Although the World Health Organisation had announced that smallpox was eradicated over 40 years ago, the disease and other related pathogenic poxviruses such as monkeypox remain potential bioterrorist weapons and could also re-emerge as natural infections. We have previously reported (+)-camphor and (-)-borneol derivatives with an antiviral activity against the vaccinia virus. This virus is similar to the variola virus (VARV), the causative agent of smallpox, but can be studied at BSL-2 facilities. In the present study, we evaluated the antiviral activity of the most potent compounds against VARV, cowpox virus, and ectromelia virus (ECTV). Among the compounds tested, 4-bromo-N'-((1R,4R)-1,7,7-trimethylbicyclo[2.2.1]heptan-2-ylidene)benzohydrazide 18 is the most effective compound against various orthopoxviruses, including VARV, with an EC50 value of 13.9 µM and a selectivity index of 206. Also, (+)-camphor thiosemicarbazone 9 was found to be active against VARV and ECTV.

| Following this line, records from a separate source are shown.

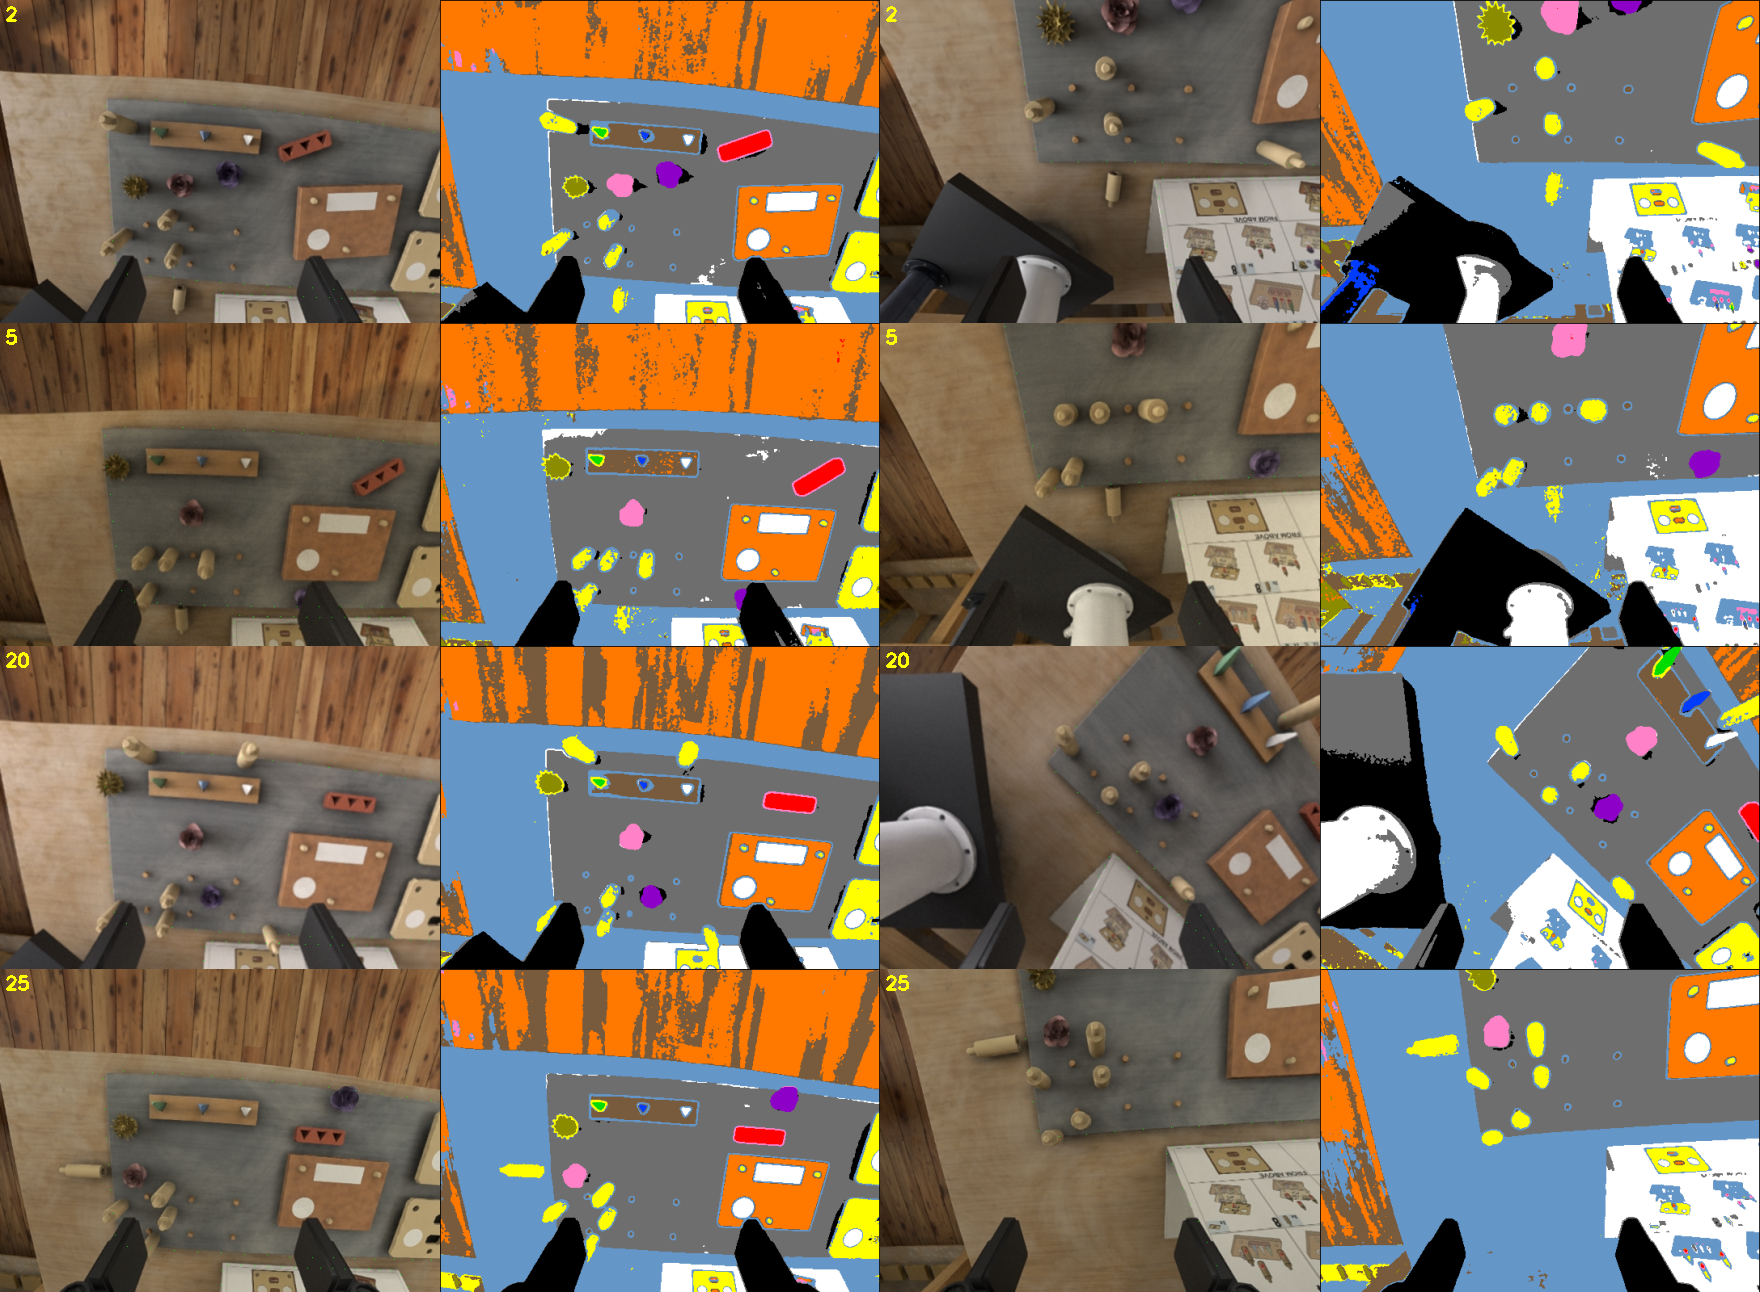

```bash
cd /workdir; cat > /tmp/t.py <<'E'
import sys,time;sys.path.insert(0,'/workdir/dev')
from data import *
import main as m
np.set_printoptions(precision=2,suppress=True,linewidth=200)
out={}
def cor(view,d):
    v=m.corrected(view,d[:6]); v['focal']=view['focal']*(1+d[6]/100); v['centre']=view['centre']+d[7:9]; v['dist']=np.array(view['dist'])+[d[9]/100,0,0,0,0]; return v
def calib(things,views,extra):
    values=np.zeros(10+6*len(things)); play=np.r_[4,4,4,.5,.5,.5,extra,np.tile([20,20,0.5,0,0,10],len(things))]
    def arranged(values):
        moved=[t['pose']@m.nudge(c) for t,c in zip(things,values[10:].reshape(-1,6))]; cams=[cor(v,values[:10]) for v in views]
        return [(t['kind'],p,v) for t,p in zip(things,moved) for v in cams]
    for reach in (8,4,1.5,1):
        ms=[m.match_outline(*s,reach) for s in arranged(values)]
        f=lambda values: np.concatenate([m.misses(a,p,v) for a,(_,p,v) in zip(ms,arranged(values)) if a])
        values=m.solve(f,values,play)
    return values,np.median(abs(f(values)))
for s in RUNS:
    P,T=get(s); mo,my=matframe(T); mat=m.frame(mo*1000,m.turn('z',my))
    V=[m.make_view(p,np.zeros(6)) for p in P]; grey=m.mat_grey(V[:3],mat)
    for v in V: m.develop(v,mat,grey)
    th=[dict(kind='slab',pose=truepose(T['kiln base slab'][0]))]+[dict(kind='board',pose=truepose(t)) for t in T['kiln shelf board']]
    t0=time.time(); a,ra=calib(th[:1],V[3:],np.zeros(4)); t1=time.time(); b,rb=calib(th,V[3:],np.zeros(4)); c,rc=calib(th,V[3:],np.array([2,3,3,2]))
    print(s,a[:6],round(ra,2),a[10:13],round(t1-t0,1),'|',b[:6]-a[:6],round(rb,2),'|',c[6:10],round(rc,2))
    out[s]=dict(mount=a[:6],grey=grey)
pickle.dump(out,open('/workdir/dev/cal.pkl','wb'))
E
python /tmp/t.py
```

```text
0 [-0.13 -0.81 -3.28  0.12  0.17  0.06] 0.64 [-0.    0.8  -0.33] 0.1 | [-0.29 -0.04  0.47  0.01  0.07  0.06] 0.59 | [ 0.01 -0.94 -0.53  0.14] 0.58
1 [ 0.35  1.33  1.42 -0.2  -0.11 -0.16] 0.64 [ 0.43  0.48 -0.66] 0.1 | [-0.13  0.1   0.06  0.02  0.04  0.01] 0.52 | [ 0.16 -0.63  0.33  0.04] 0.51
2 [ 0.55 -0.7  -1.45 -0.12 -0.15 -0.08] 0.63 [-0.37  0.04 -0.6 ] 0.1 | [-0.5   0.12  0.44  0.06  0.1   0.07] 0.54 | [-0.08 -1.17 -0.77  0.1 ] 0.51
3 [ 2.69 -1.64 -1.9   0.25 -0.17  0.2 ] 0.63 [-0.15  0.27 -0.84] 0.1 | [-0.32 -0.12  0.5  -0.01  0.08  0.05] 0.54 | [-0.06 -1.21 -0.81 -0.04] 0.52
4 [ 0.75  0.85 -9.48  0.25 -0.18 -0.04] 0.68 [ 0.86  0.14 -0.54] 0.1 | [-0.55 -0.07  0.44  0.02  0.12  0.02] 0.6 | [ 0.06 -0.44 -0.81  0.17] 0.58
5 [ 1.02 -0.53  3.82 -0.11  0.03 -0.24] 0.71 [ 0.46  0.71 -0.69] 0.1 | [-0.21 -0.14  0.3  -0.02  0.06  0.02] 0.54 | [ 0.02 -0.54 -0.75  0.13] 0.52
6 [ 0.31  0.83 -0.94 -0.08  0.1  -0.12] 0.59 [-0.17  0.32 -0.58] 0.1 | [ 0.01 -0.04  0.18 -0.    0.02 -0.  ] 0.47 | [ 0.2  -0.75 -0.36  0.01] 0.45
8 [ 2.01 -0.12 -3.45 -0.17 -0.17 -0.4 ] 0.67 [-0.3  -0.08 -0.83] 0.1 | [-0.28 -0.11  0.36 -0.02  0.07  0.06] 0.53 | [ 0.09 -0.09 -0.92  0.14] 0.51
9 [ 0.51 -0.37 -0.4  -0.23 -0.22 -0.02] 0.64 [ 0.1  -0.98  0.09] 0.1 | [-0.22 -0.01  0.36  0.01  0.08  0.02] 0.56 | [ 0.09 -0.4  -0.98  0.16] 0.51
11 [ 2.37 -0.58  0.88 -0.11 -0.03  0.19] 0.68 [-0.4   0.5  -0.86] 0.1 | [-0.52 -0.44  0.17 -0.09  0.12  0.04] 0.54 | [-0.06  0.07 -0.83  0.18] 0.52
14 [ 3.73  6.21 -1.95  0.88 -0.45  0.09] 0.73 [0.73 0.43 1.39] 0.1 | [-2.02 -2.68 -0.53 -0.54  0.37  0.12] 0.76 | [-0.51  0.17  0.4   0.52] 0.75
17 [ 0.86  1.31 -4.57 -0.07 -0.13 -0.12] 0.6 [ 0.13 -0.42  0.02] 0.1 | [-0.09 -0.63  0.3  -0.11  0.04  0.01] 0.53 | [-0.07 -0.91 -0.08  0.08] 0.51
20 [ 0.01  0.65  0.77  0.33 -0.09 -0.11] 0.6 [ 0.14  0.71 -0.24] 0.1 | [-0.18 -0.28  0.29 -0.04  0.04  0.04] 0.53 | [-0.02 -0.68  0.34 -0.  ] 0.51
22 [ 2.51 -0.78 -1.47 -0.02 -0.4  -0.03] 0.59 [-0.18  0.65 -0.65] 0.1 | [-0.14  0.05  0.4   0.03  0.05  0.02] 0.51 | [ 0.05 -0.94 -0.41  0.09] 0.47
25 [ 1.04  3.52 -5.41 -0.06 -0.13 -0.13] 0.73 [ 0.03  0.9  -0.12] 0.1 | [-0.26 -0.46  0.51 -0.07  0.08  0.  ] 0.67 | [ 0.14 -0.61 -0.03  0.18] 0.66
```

Synthesis of d-(+)-camphor-based N-acylhydrazones and their antiviral activity.

The design and synthesis of a series of novel d-(+)-camphor N-acylhydrazones exhibiting inhibitory activity against vaccinia and influenza viruses are presented. An easy pathway to camphor-based N-acylhydrazones containing in their structure aliphatic, aromatic, and heterocyclic pharmacophore scaffolds has been developed. The conformation and configuration of the synthesized hydrazones were thoroughly characterized by a complete set of spectral characterization techniques, including 2D NMR spectroscopy, mass spectrometry, and X-ray diffraction analysis. In vitro screening for activity against vaccinia virus (VV) and influenza H1N1 virus was carried out for the obtained compounds. It was revealed that the derived N-acylhydrazones exhibited significant antiviral activity with a selectivity index >280 against VV for the most promising compound.